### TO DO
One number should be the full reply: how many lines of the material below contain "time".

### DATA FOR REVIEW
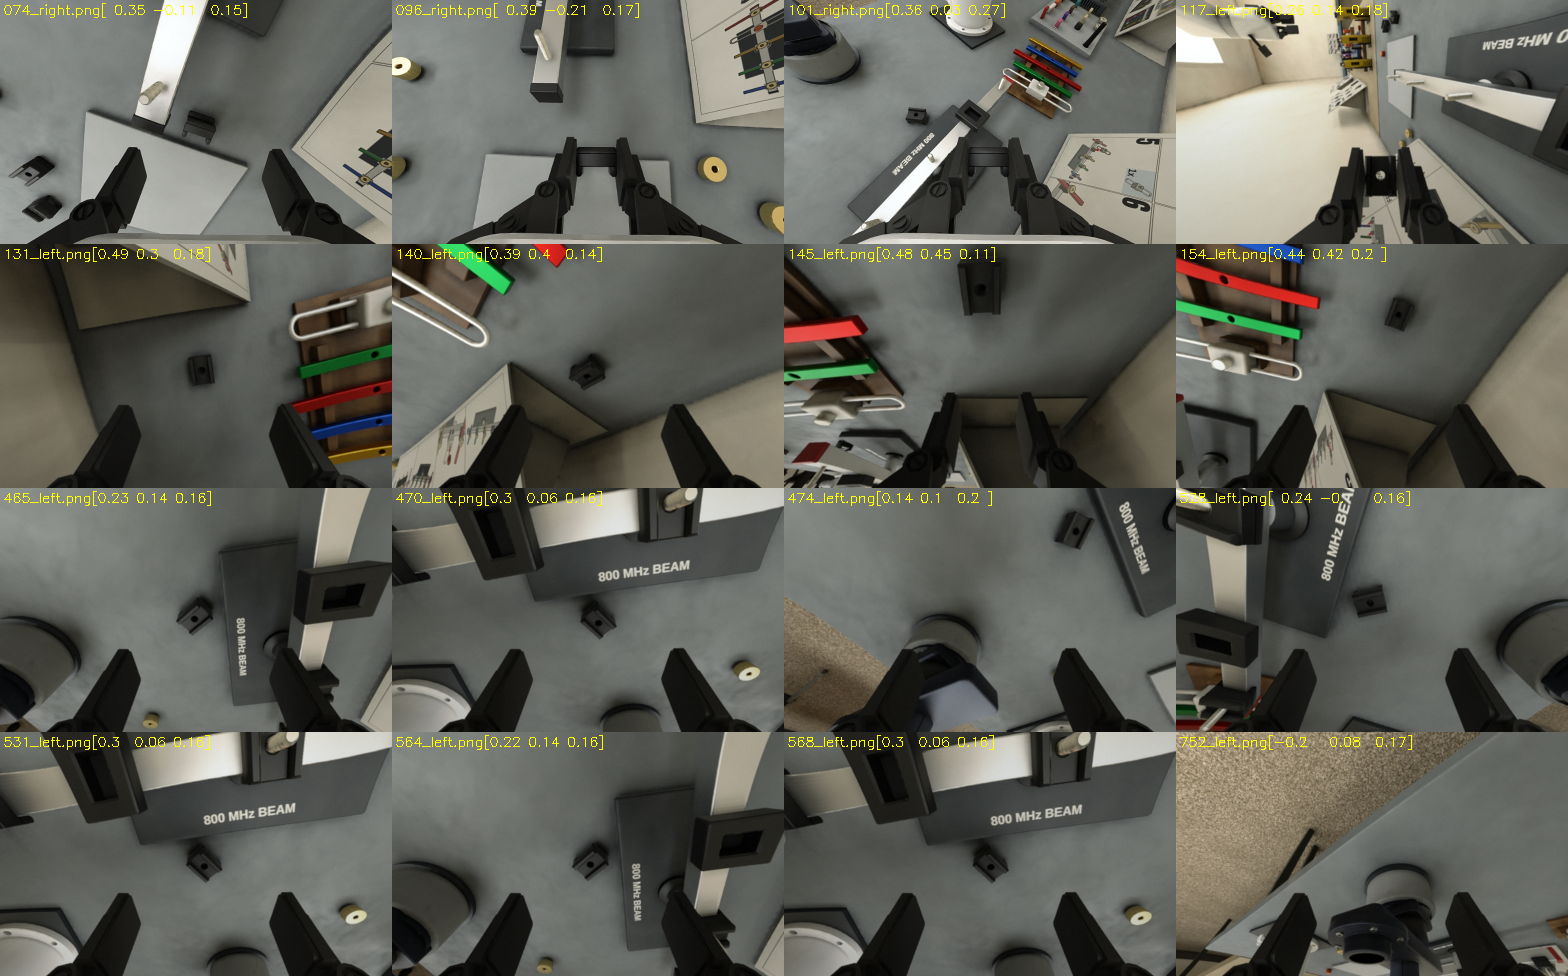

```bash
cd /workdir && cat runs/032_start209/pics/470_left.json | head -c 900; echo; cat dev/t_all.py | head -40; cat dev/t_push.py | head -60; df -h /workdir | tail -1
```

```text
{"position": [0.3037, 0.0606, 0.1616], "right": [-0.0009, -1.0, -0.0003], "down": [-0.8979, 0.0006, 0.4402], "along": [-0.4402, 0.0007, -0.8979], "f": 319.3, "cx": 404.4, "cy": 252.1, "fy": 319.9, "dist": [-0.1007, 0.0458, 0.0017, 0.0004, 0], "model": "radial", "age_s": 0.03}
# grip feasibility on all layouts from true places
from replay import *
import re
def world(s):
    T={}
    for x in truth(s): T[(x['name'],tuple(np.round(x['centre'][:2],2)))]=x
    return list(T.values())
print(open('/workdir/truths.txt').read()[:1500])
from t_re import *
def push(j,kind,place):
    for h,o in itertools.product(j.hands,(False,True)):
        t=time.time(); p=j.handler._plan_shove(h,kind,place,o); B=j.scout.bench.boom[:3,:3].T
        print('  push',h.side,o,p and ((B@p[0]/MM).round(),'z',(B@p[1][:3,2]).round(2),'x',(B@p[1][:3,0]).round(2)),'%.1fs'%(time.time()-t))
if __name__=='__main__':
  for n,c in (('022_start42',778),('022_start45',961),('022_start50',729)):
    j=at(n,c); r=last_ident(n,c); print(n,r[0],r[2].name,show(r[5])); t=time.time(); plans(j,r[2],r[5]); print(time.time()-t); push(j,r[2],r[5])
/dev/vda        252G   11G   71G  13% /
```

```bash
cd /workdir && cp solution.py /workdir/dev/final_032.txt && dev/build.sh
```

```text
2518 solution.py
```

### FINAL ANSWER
3